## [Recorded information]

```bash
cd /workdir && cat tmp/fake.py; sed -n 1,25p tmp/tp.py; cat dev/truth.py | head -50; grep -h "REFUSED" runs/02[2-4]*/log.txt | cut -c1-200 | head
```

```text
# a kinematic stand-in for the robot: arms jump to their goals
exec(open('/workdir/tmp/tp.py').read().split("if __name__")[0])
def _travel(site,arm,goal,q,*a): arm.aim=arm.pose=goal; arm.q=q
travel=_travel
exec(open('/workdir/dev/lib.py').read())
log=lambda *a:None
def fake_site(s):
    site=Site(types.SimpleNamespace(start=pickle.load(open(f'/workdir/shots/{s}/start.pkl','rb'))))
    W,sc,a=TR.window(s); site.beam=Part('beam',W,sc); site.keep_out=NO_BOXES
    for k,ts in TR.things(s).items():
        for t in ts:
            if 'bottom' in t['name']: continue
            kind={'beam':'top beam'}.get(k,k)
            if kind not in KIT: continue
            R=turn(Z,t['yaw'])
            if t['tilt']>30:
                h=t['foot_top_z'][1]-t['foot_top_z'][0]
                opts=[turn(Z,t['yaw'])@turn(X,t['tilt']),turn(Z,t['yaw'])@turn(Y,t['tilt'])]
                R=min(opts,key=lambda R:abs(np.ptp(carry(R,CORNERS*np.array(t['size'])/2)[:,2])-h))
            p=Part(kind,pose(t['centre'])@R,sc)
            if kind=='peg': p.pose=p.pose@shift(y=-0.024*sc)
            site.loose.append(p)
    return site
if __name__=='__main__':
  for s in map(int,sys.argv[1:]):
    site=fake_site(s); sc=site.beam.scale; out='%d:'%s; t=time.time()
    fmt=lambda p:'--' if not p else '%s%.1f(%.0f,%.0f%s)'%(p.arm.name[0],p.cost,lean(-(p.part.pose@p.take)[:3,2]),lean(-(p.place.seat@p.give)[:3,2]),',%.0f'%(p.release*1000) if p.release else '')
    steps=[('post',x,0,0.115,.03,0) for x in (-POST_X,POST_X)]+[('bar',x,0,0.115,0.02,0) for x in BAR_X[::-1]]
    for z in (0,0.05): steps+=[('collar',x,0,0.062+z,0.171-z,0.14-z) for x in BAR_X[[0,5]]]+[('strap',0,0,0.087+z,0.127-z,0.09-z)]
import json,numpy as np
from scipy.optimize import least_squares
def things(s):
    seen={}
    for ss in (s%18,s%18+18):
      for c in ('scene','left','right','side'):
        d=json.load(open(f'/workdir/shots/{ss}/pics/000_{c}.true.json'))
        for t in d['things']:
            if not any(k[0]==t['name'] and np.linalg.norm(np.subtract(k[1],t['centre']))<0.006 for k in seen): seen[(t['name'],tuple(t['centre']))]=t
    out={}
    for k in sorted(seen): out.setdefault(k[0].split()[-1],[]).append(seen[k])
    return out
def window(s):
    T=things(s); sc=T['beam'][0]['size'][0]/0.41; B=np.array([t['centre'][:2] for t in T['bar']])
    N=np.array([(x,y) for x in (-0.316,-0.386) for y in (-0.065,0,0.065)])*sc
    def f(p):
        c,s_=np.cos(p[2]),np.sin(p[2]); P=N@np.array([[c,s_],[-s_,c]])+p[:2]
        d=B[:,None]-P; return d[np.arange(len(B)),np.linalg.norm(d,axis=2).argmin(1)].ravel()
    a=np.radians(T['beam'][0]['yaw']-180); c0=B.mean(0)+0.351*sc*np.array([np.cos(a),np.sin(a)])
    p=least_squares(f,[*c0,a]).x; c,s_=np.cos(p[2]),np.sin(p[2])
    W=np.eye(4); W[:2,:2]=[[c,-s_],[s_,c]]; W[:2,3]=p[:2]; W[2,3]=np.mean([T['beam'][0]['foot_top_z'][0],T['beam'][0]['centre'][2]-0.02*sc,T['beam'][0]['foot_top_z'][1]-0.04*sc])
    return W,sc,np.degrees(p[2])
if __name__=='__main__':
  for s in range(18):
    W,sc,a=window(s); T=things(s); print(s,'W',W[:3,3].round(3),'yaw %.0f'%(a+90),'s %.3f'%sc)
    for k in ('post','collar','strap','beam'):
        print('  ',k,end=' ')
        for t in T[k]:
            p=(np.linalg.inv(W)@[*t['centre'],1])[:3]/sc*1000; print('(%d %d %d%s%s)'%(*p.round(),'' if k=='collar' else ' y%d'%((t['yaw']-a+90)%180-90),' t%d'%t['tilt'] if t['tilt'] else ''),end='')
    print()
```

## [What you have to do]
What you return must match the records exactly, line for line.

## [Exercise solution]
```bash
cd /workdir && cat tmp/fake.py; sed -n 1,25p tmp/tp.py; cat dev/truth.py | head -50; grep -h "REFUSED" runs/02[2-4]*/log.txt | cut -c1-200 | head
```

```text
# a kinematic stand-in for the robot: arms jump to their goals
exec(open('/workdir/tmp/tp.py').read().split("if __name__")[0])
def _travel(site,arm,goal,q,*a): arm.aim=arm.pose=goal; arm.q=q
travel=_travel
exec(open('/workdir/dev/lib.py').read())
log=lambda *a:None
def fake_site(s):
    site=Site(types.SimpleNamespace(start=pickle.load(open(f'/workdir/shots/{s}/start.pkl','rb'))))
    W,sc,a=TR.window(s); site.beam=Part('beam',W,sc); site.keep_out=NO_BOXES
    for k,ts in TR.things(s).items():
        for t in ts:
            if 'bottom' in t['name']: continue
            kind={'beam':'top beam'}.get(k,k)
            if kind not in KIT: continue
            R=turn(Z,t['yaw'])
            if t['tilt']>30:
                h=t['foot_top_z'][1]-t['foot_top_z'][0]
                opts=[turn(Z,t['yaw'])@turn(X,t['tilt']),turn(Z,t['yaw'])@turn(Y,t['tilt'])]
                R=min(opts,key=lambda R:abs(np.ptp(carry(R,CORNERS*np.array(t['size'])/2)[:,2])-h))
            p=Part(kind,pose(t['centre'])@R,sc)
            if kind=='peg': p.pose=p.pose@shift(y=-0.024*sc)
            site.loose.append(p)
    return site
if __name__=='__main__':
  for s in map(int,sys.argv[1:]):
    site=fake_site(s); sc=site.beam.scale; out='%d:'%s; t=time.time()
    fmt=lambda p:'--' if not p else '%s%.1f(%.0f,%.0f%s)'%(p.arm.name[0],p.cost,lean(-(p.part.pose@p.take)[:3,2]),lean(-(p.place.seat@p.give)[:3,2]),',%.0f'%(p.release*1000) if p.release else '')
    steps=[('post',x,0,0.115,.03,0) for x in (-POST_X,POST_X)]+[('bar',x,0,0.115,0.02,0) for x in BAR_X[::-1]]
    for z in (0,0.05): steps+=[('collar',x,0,0.062+z,0.171-z,0.14-z) for x in BAR_X[[0,5]]]+[('strap',0,0,0.087+z,0.127-z,0.09-z)]
import json,numpy as np
from scipy.optimize import least_squares
def things(s):
    seen={}
    for ss in (s%18,s%18+18):
      for c in ('scene','left','right','side'):
        d=json.load(open(f'/workdir/shots/{ss}/pics/000_{c}.true.json'))
        for t in d['things']:
            if not any(k[0]==t['name'] and np.linalg.norm(np.subtract(k[1],t['centre']))<0.006 for k in seen): seen[(t['name'],tuple(t['centre']))]=t
    out={}
    for k in sorted(seen): out.setdefault(k[0].split()[-1],[]).append(seen[k])
    return out
def window(s):
    T=things(s); sc=T['beam'][0]['size'][0]/0.41; B=np.array([t['centre'][:2] for t in T['bar']])
    N=np.array([(x,y) for x in (-0.316,-0.386) for y in (-0.065,0,0.065)])*sc
    def f(p):
        c,s_=np.cos(p[2]),np.sin(p[2]); P=N@np.array([[c,s_],[-s_,c]])+p[:2]
        d=B[:,None]-P; return d[np.arange(len(B)),np.linalg.norm(d,axis=2).argmin(1)].ravel()
    a=np.radians(T['beam'][0]['yaw']-180); c0=B.mean(0)+0.351*sc*np.array([np.cos(a),np.sin(a)])
    p=least_squares(f,[*c0,a]).x; c,s_=np.cos(p[2]),np.sin(p[2])
    W=np.eye(4); W[:2,:2]=[[c,-s_],[s_,c]]; W[:2,3]=p[:2]; W[2,3]=np.mean([T['beam'][0]['foot_top_z'][0],T['beam'][0]['centre'][2]-0.02*sc,T['beam'][0]['foot_top_z'][1]-0.04*sc])
    return W,sc,np.degrees(p[2])
if __name__=='__main__':
  for s in range(18):
    W,sc,a=window(s); T=things(s); print(s,'W',W[:3,3].round(3),'yaw %.0f'%(a+90),'s %.3f'%sc)
    for k in ('post','collar','strap','beam'):
        print('  ',k,end=' ')
        for t in T[k]:
            p=(np.linalg.inv(W)@[*t['centre'],1])[:3]/sc*1000; print('(%d %d %d%s%s)'%(*p.round(),'' if k=='collar' else ' y%d'%((t['yaw']-a+90)%180-90),' t%d'%t['tilt'] if t['tilt'] else ''),end='')
    print()
```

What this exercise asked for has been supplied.